Trying to think past the many questions and terrors swimming through my every thought, I put myself in the proverbial shoes of this shrew-woman and try to think of how I would feel if Henry invited sudden guests for me to feed so close to supper time. I drop my chin to my chest and follow her.
“I am very sorry to impose, missus.” I assume she is a missus. It would be more rude to assume otherwise, given the circumstances. “Is there anything I can help with to make my being here easier on you?”
In a motion that appears far too human for a shrew, she waves me off as she enters a kitchen with a little stove bearing a small candle and a tiny pan atop it where she throws the handfuls of mushroom pieces she collected along with a few other ingredients. She is making a feast for the three of us. Being so small will mean I will have a full belly tonight. I hope the food grows with me if I ever return to my proper size or this will be for naught. Already, this feels like another notch of strange occurrences on a well-worn staff.

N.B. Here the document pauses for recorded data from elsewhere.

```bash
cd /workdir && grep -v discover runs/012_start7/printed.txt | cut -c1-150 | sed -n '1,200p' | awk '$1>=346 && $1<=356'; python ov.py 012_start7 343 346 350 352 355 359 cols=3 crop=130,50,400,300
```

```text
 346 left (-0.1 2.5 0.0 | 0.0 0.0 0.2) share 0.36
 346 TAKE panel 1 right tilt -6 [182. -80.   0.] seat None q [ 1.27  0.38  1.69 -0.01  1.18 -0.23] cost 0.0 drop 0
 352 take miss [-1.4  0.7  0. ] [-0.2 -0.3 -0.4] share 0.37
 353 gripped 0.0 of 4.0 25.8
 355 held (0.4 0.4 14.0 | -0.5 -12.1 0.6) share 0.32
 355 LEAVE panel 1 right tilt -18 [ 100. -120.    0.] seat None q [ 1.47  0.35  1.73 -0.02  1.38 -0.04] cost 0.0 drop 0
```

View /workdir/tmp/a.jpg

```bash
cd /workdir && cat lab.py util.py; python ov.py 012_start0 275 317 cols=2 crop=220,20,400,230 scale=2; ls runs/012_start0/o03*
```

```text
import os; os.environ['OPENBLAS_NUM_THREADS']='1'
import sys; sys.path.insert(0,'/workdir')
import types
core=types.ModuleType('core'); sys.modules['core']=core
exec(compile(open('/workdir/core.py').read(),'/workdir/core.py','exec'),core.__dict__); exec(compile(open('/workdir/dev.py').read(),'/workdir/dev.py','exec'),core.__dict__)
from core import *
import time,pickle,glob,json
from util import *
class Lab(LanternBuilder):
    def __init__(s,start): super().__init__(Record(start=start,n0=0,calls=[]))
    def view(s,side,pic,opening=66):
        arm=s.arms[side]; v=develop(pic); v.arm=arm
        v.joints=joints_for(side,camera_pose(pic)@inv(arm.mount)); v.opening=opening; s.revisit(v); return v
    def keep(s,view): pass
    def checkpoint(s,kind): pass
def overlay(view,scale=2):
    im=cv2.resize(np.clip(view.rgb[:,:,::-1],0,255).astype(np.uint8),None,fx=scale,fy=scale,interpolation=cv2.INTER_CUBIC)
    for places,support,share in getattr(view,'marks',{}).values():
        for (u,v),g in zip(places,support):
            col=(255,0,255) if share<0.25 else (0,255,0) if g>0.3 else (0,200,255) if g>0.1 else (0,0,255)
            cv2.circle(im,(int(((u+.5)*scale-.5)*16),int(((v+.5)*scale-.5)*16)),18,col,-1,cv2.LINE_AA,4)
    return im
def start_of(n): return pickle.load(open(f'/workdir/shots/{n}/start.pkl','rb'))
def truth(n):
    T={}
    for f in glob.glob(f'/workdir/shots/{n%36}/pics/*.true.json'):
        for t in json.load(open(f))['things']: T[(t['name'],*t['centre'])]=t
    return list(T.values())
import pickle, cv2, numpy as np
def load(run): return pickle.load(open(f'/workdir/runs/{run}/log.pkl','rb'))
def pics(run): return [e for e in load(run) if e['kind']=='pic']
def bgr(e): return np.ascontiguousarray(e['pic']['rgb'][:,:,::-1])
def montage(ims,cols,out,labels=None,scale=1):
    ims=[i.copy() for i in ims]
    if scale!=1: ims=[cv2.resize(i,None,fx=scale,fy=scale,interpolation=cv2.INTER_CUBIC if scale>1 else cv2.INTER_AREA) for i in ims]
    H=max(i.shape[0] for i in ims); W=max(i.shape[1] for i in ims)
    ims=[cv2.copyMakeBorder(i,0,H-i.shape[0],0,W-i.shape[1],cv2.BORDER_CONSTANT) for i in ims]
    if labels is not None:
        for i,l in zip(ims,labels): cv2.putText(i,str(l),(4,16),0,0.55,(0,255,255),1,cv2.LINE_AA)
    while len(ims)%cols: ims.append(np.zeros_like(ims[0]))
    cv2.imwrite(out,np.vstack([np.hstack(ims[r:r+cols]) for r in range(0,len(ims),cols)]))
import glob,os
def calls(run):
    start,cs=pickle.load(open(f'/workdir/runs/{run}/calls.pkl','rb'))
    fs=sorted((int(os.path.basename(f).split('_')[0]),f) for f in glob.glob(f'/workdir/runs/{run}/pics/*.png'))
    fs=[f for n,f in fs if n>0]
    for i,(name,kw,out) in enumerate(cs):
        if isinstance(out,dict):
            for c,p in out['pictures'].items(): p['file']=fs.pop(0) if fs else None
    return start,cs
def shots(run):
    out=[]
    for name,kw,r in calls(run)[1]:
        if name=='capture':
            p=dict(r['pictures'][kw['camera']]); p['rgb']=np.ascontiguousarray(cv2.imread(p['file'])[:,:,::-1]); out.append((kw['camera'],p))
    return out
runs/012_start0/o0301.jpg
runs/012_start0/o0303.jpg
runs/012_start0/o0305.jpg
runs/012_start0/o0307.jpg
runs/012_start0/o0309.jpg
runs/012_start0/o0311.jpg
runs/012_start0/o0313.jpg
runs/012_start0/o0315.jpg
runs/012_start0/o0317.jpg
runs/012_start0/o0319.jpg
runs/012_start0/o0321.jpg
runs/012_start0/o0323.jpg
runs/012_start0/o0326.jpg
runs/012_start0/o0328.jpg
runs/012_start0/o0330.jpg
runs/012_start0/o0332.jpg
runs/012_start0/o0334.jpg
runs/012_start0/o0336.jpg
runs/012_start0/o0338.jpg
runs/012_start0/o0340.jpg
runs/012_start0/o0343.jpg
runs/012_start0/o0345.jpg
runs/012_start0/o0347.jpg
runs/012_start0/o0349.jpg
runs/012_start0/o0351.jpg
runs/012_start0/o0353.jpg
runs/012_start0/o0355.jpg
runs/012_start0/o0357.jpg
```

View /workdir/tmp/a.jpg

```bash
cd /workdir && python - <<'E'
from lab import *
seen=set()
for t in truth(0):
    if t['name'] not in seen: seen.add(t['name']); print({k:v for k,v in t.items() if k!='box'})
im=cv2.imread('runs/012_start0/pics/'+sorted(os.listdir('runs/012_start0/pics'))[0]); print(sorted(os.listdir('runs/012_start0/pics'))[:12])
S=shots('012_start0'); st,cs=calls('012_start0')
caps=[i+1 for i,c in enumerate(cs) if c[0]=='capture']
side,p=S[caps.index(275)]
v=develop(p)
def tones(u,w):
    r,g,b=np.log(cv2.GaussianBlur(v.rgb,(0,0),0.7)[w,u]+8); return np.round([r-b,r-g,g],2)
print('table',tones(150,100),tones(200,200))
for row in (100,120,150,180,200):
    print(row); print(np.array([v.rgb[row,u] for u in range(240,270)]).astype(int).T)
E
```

That Fallow has not intervened is reassuring, if annoying. I hope he is paying attention.
“Is there anything I can help with?” It is easier to ignore the pounding question of whether I will ever get back to my correct size again while pretending to be at ease.
She does not answer, leaving me to silent assurances I have no backing for. I will get to my right size again. I will survive this moment. Surviving my days minute by minute appears to be my new reality. The Thicket will make a fine actress of me.
“It smells wonderful, missus.”
It looks like she rolls her eyes at me but in the chatter and chirps meant only for herself, I swear I hear her say something like she’s glad I’m not screaming. After a brief pause, I know I hear the words, “Like the last one.”
“The last one? Does this happen often? What happened to her?” My voice rises in pitch with each word but the annoyed huff she makes silences me.
She motions to a seat at the little table where a plate is already set and, since my many questions only serve to alienate a potential ally, I swallow them away and sit. She serves me with tiny wooden spoons and my plate bears none of the food I brought. She must have made this before I arrived, leaving me to wonder who the mushrooms are for.
Her plate is set in the seat beside mine, though it seems she must finish her work with the mushrooms before she can join me to eat. It feels rude to start without her, so I wait, hunched to hide my body the best I can behind the table. It is more out of anxiety than modesty, I cannot stop thinking about how small my bones are, how easy they would be to snap at this size. Perhaps that is a silly thing to worry over in a warren with a rodent. I should be more concerned over what is in the food set before me than my bones snapping.
My now-tiny heart patters faster as the male shrew, the creature who has done this to me, enters the kitchen. His wife finishes loading the final plate and puts it in front of the seat across from me. It includes everything that is on mine and hers, but with the mushrooms she just cooked atop it all. Her eyes remain set in a glower made just for him.
“It smells delightful, dearest.” At last, the male shrew proves beyond a shadow of doubt to me that these shrews can speak. The mutterings of his wife were not born of my imagination, and her lack of words are a choice. It is strange to watch him manage with the mouth of a shrew. Forming the words does not come naturally to the beast. Without all the proper parts the words come across with a lisp, but they remain understandable .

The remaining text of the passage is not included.